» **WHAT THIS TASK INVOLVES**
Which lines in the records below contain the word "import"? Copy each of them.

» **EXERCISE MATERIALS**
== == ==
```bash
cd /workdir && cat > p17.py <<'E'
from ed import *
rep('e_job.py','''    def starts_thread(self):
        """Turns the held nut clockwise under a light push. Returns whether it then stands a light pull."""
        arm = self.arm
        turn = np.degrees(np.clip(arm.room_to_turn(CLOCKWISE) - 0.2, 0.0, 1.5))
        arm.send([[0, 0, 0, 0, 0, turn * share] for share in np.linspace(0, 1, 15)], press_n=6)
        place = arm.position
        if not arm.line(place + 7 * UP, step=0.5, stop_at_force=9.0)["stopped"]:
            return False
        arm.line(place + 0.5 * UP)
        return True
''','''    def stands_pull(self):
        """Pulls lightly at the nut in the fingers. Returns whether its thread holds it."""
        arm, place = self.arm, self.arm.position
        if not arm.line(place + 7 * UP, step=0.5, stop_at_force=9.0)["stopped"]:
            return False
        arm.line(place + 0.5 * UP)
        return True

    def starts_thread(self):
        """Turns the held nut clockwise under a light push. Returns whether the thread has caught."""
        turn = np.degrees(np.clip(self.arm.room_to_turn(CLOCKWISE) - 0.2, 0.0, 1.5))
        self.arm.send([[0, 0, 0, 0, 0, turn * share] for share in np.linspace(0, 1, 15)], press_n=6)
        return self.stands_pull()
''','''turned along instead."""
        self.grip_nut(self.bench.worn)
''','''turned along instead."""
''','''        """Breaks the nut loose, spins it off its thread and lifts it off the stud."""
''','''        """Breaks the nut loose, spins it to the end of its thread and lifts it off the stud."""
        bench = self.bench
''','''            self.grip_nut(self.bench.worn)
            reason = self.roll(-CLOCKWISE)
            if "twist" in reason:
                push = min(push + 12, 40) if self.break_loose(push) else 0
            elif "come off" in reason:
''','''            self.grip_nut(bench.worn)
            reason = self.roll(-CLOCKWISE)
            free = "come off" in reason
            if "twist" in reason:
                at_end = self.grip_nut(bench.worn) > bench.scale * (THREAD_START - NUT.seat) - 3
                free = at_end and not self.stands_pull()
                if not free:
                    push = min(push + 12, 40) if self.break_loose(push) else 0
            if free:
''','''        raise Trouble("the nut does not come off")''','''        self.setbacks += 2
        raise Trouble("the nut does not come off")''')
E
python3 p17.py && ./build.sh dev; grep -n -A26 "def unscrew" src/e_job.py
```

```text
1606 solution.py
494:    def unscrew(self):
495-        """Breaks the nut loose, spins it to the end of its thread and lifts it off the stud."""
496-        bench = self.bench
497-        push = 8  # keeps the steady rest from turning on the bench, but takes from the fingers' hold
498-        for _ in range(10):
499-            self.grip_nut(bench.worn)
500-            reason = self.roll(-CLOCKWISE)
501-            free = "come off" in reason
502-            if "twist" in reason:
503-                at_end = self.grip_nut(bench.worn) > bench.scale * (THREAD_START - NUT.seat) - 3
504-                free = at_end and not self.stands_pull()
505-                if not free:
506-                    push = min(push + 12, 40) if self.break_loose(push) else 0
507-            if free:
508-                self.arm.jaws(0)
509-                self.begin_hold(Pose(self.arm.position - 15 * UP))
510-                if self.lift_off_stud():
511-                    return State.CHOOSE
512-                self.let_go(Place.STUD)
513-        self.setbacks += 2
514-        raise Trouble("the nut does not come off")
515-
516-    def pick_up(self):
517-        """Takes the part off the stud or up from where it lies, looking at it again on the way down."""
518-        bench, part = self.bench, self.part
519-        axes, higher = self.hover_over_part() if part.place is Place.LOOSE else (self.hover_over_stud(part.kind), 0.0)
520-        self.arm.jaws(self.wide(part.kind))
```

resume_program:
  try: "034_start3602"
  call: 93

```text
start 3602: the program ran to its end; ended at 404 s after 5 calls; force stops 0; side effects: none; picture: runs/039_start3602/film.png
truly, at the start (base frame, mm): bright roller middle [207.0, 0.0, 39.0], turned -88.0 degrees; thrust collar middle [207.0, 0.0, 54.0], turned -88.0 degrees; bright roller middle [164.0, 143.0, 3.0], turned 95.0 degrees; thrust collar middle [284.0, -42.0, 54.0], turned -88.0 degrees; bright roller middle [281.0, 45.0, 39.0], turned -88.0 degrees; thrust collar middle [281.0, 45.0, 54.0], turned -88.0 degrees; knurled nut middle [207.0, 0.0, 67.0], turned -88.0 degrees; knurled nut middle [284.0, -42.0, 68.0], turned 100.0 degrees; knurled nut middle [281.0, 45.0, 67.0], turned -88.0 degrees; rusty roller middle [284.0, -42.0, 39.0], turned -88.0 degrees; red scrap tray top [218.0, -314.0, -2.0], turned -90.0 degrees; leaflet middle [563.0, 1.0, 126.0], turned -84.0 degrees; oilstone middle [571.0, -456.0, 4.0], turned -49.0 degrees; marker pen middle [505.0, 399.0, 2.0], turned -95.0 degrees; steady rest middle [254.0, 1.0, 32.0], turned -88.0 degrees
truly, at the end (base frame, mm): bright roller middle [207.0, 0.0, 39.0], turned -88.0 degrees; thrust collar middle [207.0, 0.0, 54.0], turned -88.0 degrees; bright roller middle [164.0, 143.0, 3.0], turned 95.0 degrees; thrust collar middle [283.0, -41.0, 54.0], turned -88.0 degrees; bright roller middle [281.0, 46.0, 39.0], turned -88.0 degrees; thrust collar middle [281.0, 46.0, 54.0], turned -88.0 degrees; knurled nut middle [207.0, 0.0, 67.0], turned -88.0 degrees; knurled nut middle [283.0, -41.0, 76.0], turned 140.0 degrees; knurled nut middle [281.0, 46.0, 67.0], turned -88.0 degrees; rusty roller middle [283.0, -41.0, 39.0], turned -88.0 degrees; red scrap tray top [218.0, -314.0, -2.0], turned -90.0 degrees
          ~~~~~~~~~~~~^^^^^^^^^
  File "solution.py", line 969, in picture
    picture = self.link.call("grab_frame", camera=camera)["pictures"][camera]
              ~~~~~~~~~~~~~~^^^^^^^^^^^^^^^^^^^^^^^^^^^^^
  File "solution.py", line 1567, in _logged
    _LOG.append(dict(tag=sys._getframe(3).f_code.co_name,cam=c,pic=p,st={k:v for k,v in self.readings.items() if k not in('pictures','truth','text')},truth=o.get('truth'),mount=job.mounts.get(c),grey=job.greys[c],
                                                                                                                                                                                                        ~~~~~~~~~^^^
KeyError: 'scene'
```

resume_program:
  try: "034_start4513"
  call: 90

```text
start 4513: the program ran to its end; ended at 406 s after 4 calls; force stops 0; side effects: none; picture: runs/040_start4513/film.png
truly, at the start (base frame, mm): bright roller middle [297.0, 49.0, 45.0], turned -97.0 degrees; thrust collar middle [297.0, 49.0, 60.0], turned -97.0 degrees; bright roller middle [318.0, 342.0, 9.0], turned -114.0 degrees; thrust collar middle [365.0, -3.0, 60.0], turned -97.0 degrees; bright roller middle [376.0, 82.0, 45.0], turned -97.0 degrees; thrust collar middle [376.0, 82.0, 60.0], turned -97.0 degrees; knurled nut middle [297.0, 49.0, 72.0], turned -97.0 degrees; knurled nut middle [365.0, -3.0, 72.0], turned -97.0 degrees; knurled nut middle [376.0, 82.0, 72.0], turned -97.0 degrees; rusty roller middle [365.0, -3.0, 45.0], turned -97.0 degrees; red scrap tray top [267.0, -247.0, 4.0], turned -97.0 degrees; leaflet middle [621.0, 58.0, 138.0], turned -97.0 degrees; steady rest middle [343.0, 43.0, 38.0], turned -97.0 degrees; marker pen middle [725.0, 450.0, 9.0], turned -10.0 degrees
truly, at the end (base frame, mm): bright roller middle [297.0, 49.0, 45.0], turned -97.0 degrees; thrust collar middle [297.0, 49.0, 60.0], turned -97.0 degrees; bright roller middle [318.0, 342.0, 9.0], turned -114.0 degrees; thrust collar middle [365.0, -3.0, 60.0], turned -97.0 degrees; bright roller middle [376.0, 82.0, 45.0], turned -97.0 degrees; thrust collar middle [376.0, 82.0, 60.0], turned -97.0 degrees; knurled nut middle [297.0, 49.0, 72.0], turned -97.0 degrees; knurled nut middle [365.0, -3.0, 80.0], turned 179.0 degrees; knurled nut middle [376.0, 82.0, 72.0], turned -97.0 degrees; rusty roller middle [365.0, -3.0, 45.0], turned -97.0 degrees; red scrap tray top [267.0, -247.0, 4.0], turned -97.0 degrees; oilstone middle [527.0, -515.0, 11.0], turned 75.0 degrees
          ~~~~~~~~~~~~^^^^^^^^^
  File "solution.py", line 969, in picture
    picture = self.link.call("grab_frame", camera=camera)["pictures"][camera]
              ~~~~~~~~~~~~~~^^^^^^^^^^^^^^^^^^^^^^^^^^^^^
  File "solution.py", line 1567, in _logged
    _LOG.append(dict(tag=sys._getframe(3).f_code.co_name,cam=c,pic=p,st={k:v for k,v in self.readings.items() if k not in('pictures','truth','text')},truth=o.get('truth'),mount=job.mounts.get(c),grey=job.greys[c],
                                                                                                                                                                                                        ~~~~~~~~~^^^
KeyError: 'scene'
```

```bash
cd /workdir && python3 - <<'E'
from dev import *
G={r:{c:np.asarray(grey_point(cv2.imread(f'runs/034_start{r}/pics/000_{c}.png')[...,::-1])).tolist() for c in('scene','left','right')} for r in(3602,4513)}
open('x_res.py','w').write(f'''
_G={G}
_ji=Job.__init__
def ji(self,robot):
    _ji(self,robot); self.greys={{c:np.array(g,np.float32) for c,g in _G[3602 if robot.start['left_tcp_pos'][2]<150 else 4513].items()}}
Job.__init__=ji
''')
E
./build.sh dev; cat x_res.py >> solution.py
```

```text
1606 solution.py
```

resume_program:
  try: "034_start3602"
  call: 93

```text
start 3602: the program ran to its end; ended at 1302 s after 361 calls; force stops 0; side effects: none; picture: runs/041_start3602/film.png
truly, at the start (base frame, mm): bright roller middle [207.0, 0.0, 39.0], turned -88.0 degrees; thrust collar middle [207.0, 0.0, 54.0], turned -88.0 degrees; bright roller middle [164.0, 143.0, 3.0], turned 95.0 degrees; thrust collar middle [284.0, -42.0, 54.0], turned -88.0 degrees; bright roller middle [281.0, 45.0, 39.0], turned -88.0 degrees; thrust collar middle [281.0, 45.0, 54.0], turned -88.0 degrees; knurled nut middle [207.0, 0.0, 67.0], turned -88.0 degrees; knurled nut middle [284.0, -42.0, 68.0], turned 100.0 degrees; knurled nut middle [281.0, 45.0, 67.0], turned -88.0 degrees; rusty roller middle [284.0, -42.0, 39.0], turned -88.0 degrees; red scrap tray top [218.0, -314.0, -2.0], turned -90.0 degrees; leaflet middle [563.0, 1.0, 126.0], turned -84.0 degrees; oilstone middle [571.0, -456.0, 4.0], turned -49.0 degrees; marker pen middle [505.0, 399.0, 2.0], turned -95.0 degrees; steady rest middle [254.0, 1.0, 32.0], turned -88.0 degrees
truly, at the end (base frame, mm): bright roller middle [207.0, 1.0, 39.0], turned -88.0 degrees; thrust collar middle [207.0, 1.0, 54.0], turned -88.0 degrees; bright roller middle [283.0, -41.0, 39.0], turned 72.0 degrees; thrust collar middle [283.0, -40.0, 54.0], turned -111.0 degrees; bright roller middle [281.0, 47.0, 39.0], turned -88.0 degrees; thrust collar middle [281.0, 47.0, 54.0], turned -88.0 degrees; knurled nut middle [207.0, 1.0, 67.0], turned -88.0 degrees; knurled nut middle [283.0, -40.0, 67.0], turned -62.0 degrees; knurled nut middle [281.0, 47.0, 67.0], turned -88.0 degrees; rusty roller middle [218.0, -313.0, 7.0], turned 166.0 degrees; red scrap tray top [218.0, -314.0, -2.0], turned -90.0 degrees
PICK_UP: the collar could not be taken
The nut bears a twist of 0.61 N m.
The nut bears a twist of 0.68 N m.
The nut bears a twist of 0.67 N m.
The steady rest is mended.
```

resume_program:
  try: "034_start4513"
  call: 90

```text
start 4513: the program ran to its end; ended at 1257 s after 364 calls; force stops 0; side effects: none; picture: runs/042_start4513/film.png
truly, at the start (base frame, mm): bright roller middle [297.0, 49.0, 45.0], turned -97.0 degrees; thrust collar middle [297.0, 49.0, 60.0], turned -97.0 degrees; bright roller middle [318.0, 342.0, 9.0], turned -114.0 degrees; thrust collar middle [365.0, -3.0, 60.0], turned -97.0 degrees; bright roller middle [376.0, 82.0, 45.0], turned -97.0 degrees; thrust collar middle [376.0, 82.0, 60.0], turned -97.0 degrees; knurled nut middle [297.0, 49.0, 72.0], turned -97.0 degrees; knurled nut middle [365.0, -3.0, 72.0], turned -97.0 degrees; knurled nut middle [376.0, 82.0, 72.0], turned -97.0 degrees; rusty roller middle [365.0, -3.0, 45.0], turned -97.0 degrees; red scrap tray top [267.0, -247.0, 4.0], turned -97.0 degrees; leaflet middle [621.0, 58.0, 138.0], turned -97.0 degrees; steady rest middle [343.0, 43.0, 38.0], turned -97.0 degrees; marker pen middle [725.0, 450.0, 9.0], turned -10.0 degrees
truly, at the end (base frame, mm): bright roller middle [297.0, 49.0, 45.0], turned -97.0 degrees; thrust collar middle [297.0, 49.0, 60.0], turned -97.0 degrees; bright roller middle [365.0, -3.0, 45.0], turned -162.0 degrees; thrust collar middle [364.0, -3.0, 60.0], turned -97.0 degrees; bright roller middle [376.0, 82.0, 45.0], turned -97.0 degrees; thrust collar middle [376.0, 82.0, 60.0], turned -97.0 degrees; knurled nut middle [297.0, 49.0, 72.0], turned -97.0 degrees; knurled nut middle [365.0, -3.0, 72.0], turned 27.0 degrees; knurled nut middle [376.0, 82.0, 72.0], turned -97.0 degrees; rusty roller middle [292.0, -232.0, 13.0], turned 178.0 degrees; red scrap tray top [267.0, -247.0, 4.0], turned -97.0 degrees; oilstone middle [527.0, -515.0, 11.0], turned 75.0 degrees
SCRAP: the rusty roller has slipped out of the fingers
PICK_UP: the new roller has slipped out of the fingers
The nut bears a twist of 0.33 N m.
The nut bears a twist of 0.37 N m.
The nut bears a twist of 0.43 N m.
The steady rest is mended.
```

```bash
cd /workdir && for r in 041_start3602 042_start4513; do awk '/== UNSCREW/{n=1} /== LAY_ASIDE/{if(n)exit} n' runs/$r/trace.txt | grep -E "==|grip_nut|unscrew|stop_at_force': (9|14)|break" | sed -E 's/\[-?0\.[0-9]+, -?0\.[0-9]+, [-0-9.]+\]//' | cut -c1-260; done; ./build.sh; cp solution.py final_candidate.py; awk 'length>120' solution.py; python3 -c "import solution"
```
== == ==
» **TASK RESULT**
from ed import *
from dev import *
cd /workdir && for r in 041_start3602 042_start4513; do awk '/== UNSCREW/{n=1} /== LAY_ASIDE/{if(n)exit} n' runs/$r/trace.txt | grep -E "==|grip_nut|unscrew|stop_at_force': (9|14)|break" | sed -E 's/\[-?0\.[0-9]+, -?0\.[0-9]+, [-0-9.]+\]//' | cut -c1-260; done; ./build.sh; cp solution.py final_candidate.py; awk 'length>120' solution.py; python3 -c "import solution"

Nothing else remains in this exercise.